Over the last few years, we've found ourselves with no shortage of praise for the New York based curatorial platform, publisher, and record label Blank Forms. Almost entirely unique in the landscape of experimental art and sound, they've brought forth a vast range of materials at a startling pace — archival and contemporary texts and music — as well as presenting concerts, exhibitions, and talks. Central to the initiative's output is their label, which, since launching in 2017, has delivered groundbreaking releases by Charlemagne Palestine, Don Cherry, Maryanne Amacher, Judith Hamann, Atrás Del Cosmos, The Shadow Ring, James Rushford, Jerry Hunt, Takehisa Kosugi, Akio Suzuki, and numerous others, collectively building bridges between various idioms of experimental practice, across their historical and contemporary realizations. Following an incredibly prolific 2024, the label's been relatively quiet so far this year, but as is so often the case, good things come for those who wait. Just in time for summer, Blank Forms drops two astounding new full-lengths from Ellen Arkbro.
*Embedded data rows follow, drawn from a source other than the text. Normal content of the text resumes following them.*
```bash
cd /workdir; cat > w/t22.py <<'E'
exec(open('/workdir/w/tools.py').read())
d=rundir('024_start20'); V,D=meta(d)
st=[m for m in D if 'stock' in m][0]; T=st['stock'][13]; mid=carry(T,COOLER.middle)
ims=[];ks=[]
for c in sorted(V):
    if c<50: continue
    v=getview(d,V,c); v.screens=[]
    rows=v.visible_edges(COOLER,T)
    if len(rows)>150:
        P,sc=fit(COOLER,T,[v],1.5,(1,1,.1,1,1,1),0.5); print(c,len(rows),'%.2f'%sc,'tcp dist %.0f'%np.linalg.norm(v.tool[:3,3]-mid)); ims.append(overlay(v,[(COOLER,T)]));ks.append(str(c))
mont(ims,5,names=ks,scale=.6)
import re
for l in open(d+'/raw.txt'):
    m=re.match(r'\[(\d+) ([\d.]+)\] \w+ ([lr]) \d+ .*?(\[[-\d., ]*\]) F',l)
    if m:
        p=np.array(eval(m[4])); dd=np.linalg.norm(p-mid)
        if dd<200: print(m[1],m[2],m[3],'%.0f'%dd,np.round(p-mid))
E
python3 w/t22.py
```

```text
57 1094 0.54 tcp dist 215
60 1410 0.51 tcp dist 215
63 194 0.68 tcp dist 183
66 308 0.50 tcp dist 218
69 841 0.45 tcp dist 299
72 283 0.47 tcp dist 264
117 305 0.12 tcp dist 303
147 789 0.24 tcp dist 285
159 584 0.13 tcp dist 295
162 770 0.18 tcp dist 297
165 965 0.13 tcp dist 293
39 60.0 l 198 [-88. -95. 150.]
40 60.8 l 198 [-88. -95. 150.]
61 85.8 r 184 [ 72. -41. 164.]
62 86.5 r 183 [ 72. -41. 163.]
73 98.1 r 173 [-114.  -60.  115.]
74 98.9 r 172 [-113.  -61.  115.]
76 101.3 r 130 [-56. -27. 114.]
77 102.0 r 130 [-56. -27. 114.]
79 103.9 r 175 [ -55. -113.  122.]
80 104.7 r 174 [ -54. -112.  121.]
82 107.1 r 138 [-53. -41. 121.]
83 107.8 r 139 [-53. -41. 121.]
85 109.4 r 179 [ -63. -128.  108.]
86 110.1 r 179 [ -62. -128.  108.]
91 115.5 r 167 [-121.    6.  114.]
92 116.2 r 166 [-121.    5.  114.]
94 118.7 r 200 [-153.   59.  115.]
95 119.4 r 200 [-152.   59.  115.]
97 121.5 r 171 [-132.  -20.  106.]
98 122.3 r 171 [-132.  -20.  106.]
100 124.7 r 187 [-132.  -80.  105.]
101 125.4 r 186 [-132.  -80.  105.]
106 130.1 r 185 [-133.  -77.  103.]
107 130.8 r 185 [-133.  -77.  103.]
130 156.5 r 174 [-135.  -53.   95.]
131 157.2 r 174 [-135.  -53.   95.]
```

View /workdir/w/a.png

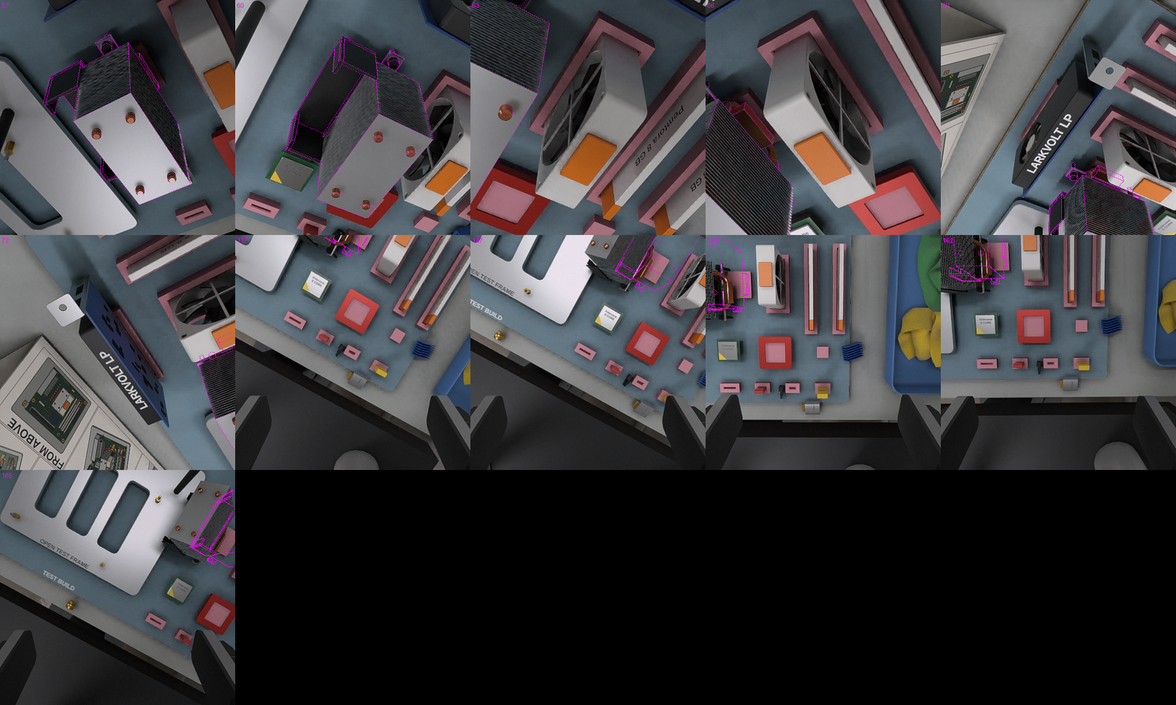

Ellen Arkbro “Nightclouds” (LP)

Born in 1990, Ellen Arkbro belongs to a generation of ambitious young composers who began to emerge from Stockholm during the 2010s. Initially trained as a singer with a focus on jazz, before shifting focus to study at the Elektronmusikstudion (EMS) and the Royal College of Music in Stockholm, where she received her degree in Electroacoustic Music Composition, she expanded her already rich sonic vocabulary through studies with La Monte Young and Marc Sabat, as well as through her work within Catherine Christer Hennix's Kamigaku Ensemble. Working with both acoustic instrumentation and synthesis, her work is largely rooted in investigations of intervallic harmony in just intonation — pursuing listening as an active process of creative participation — manifesting as remarkably rich minimalist pieces which have been met by wide acclaim in live performance and via the LPs, “For Organ and Brass” (2017), “Chords” (2019), and “Sounds While Waiting” (2023).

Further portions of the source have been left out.